Andrew Vaughan Nelson (May 27, 1933 – September 12, 2025) was an American professional football player who was a safety in the National Football League (NFL) for the Baltimore Colts and New York Giants. He played college football for the Memphis Tigers and was selected by the Colts in the 11th round of the 1957 NFL draft. Nelson owned and ran a small BBQ establishment, Andy Nelson's Barbecue.

==Early life==
Andy was born on May 27, 1933, in Athens, Alabama, where his father Guy was chief pitmaster for Limestone County. He was a four-sport athlete at Athens High School playing football, basketball, track and baseball, serving as co-captain of the 1951 team and winning letters for each of his four years he completed. Nelson played quarterback and defensive back for then-Memphis State College. A four-year letterman (1952–1956), he gained All-American recognition in his senior season. In 1956, he led the Tigers to their first-ever bowl game, the Burley Bowl in Johnson City, Tennessee, where they were victorious over East Tennessee State.

==Professional career==
Nelson was drafted by the Baltimore Colts in the eleventh round of the 1957 NFL draft. Having played both quarterback and defensive back in college, the Colts made him a defensive player. Nelson started 12 games his rookie season, with five interceptions for 29 yards. The following season, Nelson recorded eight interceptions for 199 yards and one touchdown. The Colts went on to win the NFL Championship in what was the NFL's first sudden-death overtime game and has since become widely known as "The Greatest Game Ever Played". The Colts repeated in 1959 and over his seven-year career with the Colts, Nelson racked up 33 total interceptions for 378 yards and 3 touchdowns. The Colts traded Nelson to the New York Giants for the 1964 season, his last in the NFL.

==Coaching career==
Nelson spent two years as a player and defensive coach with the Harrisburg Capitols of the Atlantic Coast Football League, the Colts' farm team, where he led the league in pass defense before going on to be named the head football coach. Nelson went on to become Defensive Coordinator for the Norfolk Neptunes, winning a league championship in 1971, and then the Chambersburg Cardinals of the Seaboard Football League, winning another championship in 1973. Nelson was also defensive coordinator for Philadelphia Bell in the World Football League from 1974–75.

==Restaurant==
Andy Nelson's Barbecue is a BBQ restaurant in Cockeysville, Maryland. It is known for its hickory smoked BBQ. The restaurant regularly wins "Baltimore's Best BBQ" by Baltimore Magazine and the City Paper.

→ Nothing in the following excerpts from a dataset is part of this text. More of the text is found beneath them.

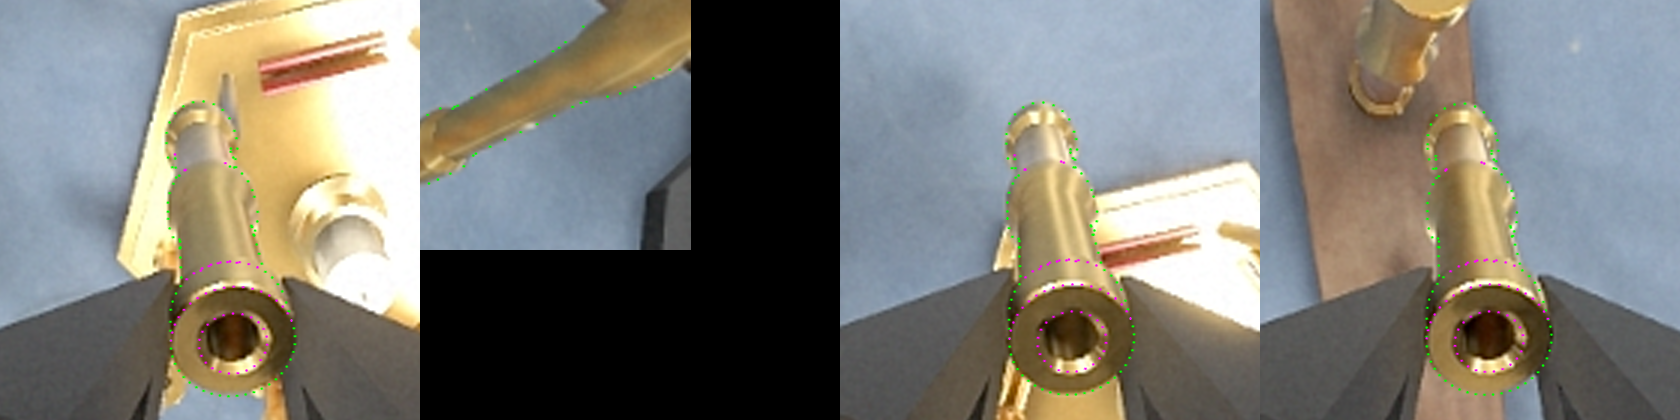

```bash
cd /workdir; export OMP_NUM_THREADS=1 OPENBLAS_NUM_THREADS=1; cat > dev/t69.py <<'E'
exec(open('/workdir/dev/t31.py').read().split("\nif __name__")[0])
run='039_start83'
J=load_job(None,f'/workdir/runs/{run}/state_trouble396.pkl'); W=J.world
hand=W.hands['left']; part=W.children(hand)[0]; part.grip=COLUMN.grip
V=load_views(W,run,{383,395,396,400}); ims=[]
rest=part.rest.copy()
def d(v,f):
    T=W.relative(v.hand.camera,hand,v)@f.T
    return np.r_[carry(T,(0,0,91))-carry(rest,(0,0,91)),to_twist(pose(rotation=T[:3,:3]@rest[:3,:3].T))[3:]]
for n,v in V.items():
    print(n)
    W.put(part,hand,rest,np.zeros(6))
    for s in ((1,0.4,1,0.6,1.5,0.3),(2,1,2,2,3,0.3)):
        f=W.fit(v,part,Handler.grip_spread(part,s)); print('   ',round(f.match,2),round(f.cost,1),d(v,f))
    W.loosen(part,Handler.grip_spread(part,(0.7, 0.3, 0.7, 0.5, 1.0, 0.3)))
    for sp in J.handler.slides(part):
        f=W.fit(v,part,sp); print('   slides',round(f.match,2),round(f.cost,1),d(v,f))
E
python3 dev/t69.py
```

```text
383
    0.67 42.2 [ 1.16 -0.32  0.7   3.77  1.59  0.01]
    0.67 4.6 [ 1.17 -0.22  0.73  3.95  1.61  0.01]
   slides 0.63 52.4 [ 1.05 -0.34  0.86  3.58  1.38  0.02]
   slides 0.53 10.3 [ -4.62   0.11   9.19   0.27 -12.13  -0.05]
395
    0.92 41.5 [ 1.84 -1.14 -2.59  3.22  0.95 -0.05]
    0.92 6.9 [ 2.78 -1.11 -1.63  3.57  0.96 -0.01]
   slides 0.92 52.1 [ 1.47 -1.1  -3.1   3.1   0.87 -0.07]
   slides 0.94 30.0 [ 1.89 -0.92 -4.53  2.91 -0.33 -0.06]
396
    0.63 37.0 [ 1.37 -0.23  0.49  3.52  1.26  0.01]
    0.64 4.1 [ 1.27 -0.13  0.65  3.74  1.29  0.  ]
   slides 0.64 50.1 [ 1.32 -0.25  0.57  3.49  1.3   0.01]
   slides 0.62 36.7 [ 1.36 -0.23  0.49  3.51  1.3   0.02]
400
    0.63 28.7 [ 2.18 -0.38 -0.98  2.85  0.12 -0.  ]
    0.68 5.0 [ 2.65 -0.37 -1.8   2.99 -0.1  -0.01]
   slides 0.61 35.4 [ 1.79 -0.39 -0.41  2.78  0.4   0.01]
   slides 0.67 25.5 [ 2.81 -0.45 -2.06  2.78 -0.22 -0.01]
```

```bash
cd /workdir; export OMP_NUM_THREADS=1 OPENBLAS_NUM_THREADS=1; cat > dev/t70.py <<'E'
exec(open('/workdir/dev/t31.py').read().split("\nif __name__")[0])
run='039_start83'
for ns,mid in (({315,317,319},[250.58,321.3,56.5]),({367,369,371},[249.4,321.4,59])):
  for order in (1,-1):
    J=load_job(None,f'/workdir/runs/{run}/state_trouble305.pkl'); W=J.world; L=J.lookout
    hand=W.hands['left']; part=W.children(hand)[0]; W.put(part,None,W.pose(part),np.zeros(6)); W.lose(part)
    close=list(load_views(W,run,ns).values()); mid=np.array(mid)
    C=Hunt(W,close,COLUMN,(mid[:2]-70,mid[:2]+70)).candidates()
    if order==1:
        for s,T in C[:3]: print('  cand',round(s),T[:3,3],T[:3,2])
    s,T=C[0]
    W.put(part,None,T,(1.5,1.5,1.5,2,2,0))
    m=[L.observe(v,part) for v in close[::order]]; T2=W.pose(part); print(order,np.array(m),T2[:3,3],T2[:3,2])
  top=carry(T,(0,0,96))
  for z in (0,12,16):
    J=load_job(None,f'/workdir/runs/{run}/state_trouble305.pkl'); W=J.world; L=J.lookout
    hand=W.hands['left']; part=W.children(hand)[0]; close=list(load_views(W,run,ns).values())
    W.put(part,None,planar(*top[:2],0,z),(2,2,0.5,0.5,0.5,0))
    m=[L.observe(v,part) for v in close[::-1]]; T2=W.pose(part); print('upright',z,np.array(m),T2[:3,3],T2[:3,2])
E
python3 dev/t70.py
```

==Personal life and death==
Nelson met his future wife, Bettye J. Bryan, while attending Memphis State College. They married during her second year. They had seven children, four of whom worked at Nelson's barbecue restaurant. He died on September 12, 2025, at the age of 92.

==Awards==
Nelson was voted into the Limestone County Hall of Fame (2003) in Alabama and the Memphis State Hall of Fame (1976). He was selected to the NFL's All-Pro team in 1958 and 1959, and the NFL's Pro Bowl in 1960. He was selected by Sporting News for their 1st-Team All-NFL in 1958, 1959 and 1960.